Too bad Fontaine didn't win earlier, as I think the 1941 Best Actress Oscar should've been Barbra Stanwyck's to have and to hold (not for Ball of Fire but for the same year's The Lady Eve; at least the award would've gone to the right performer). Leaving Stanwyck at the altar again three years later, when she certainly should've sealed the deal with Double Indemnity, cemented Stanwyck's place in cinema history as one of the most talented actresses (along with Garbo, Kerr, and Thelma Ritter) to be jilted by Oscar.
@JavierAG: I promise to right this wrong, and with real enthusiasm. I'm excited to catch up with The Emigrants.
@VP: I do think Fontaine was great in Rebecca, but they could just as well have comped De Havilland for losing two years earlier for GWTW. Either way, it doesn't matter, because you are absolutely right that the prize belonged in every way to Stanwyckand yes, for the unnominated The Lady Eve more than for Ball of Fire.
the lady eve. ball of fire.
tomato. tomahto
why quibble when someone is doubly great?
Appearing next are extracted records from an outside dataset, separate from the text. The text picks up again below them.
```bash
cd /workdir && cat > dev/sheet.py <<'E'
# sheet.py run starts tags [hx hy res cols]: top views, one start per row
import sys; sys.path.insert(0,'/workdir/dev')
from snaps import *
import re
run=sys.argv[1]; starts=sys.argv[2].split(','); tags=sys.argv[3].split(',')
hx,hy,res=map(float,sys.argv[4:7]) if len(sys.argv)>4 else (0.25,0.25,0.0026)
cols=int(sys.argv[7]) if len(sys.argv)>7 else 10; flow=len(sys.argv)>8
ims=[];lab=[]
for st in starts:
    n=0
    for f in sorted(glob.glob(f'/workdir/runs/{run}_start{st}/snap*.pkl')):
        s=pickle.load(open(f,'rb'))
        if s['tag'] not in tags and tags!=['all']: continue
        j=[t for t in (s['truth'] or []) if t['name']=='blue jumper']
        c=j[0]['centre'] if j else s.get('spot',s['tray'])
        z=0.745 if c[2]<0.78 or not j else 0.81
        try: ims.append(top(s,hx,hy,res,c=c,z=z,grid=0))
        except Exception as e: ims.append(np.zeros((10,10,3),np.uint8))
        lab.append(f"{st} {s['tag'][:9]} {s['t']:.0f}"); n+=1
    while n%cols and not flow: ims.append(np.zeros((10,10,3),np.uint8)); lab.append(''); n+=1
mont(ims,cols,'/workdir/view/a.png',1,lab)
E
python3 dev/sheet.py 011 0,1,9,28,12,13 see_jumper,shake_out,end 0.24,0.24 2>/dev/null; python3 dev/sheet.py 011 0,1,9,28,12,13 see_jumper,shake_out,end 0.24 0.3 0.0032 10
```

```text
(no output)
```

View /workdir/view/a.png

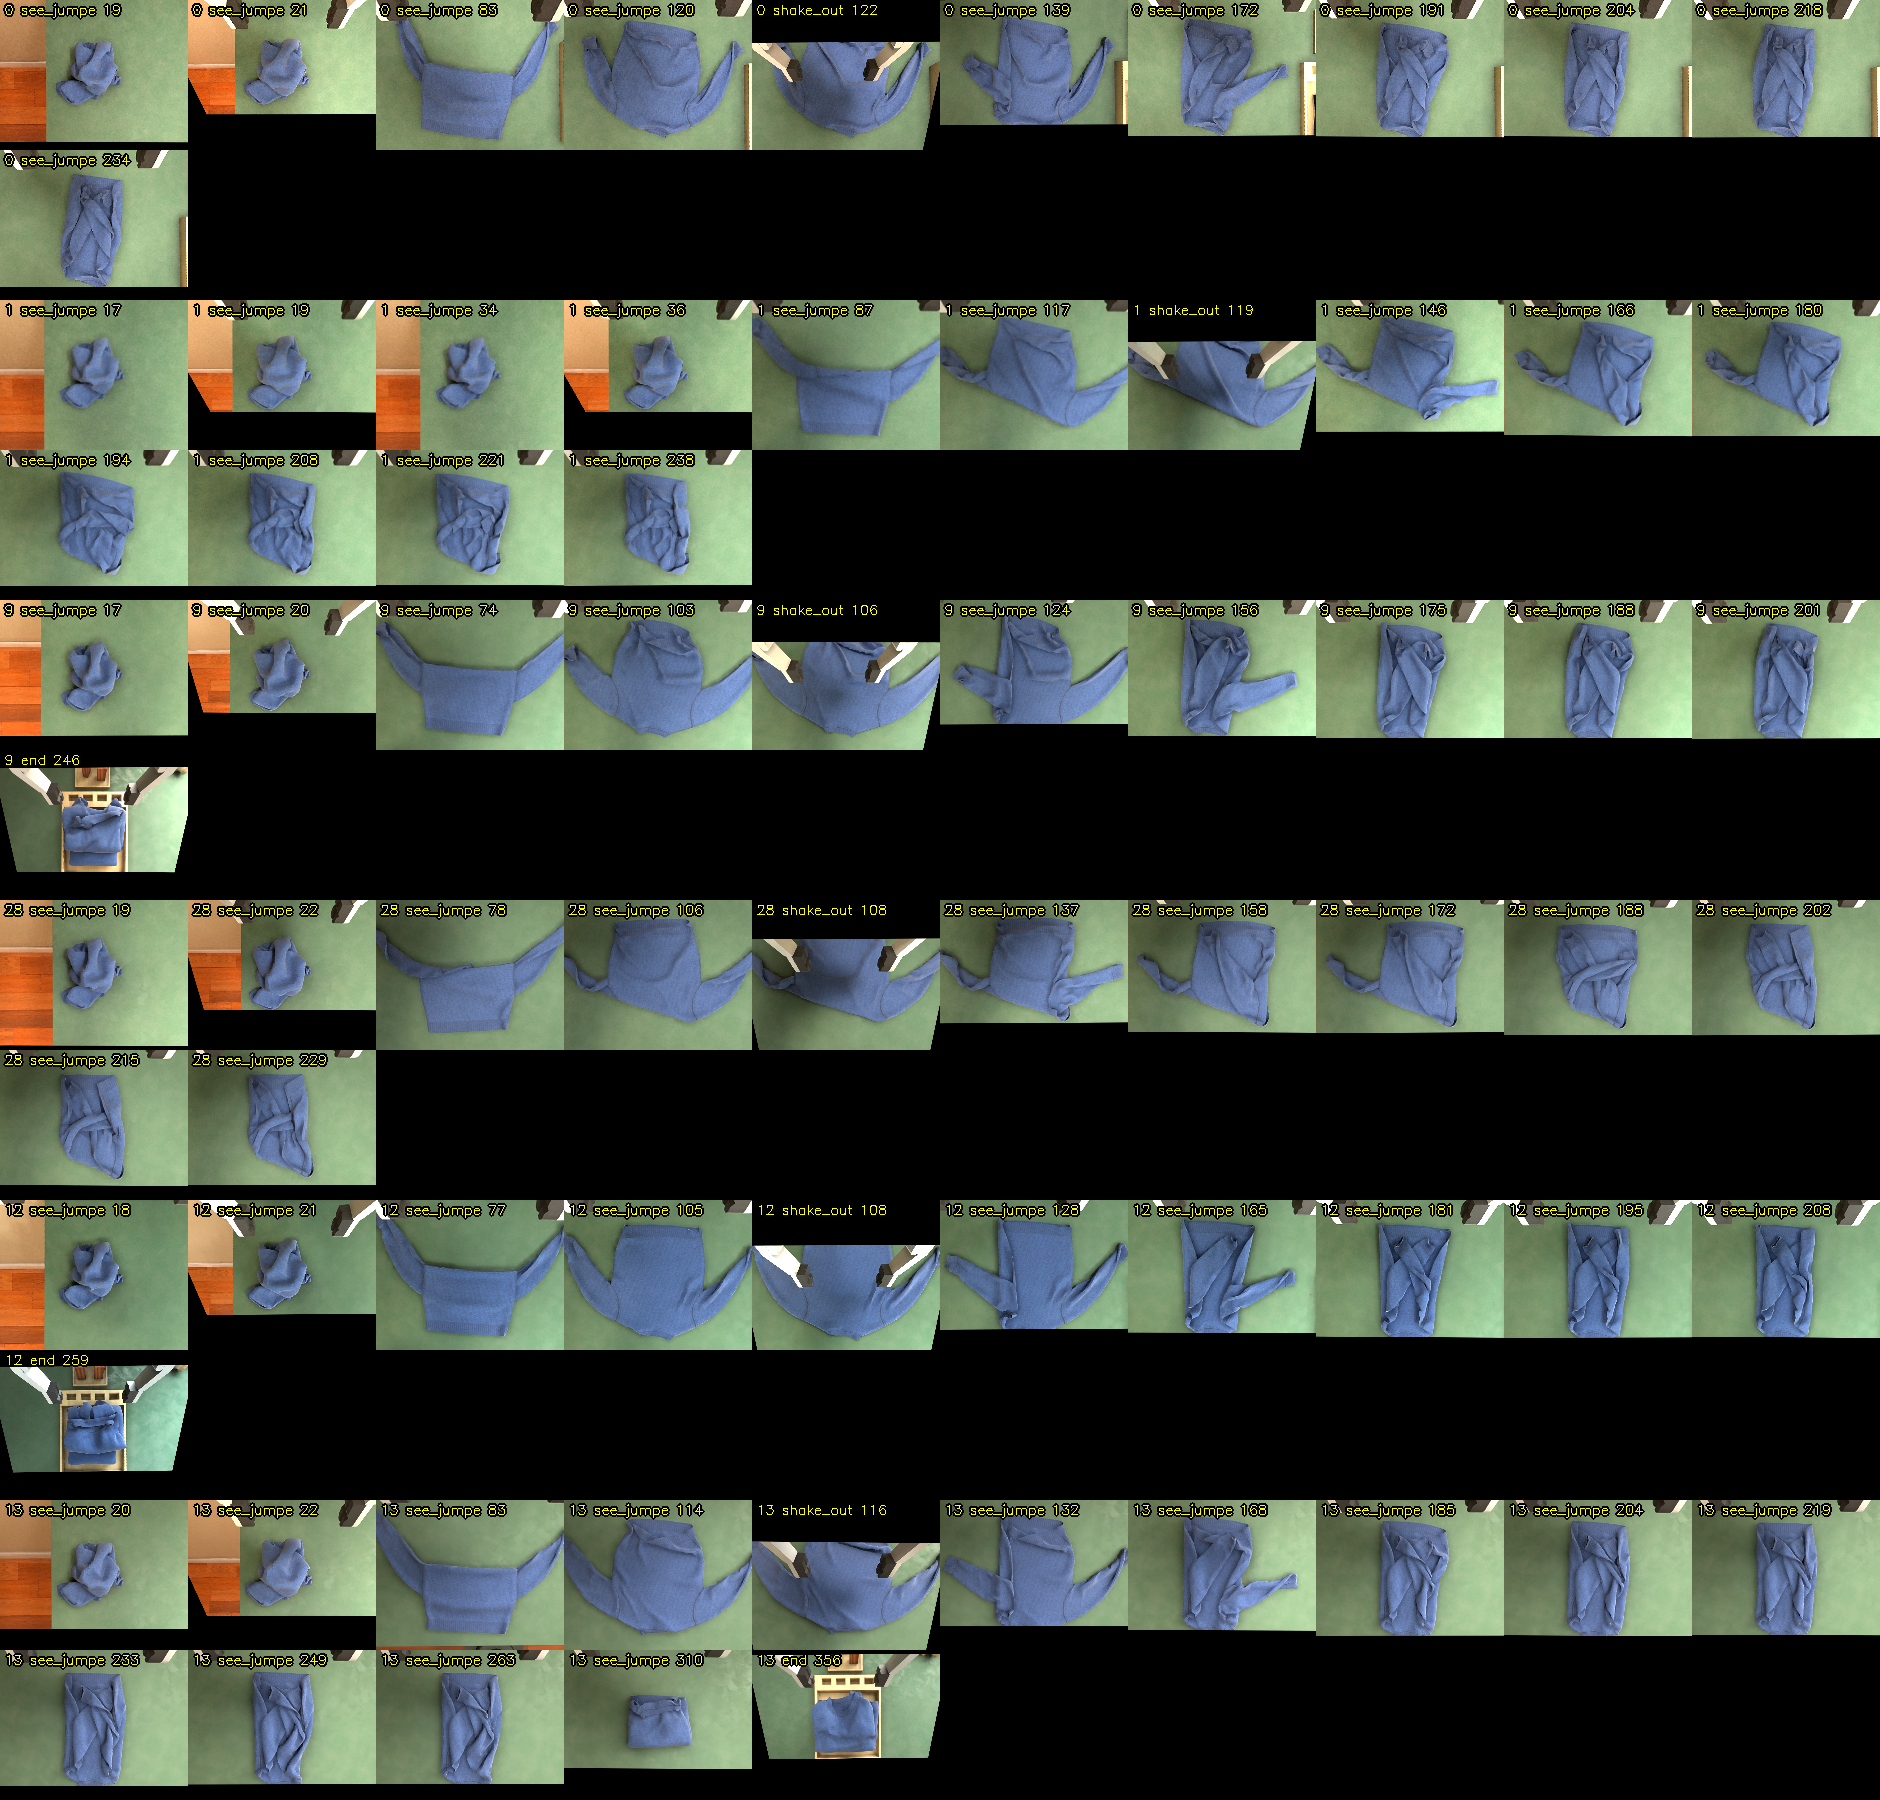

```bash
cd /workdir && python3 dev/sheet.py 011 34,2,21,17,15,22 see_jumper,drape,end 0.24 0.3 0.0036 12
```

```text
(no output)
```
I agree with Javier about The Emigrants--I left it off my list because that was the year of The Godfather, which won the Oscar deservedly over that movie and two others I absolutely love (Sounder and Cabaret). But The Emigrants and its even greater sequel, The New Land, are among the very few movies that can stand alongside the two parts of The Godfather in terms of epic scope and narrative depth--watching them in sequence is like immersing yourself in a 19th century novel, a kind of experience that is very rare in film. (Other movies that achieve this: Satyajit Ray's Apu Trilogy, Visconti's The Leopard, Kurosawa's Red Beard, Marco Tullia Giordana's The Best of Youth, and Peter Jackson's Lord of the Rings trilogy).
Nathaniel,
True, Stanwyck's great in just about everything, including Fire, but Lady represents her apex as a comedienne. I'd say Stanwyck is doubly great in Lady, as she uses her dual personas to outfox Fonda (no quibbling intented).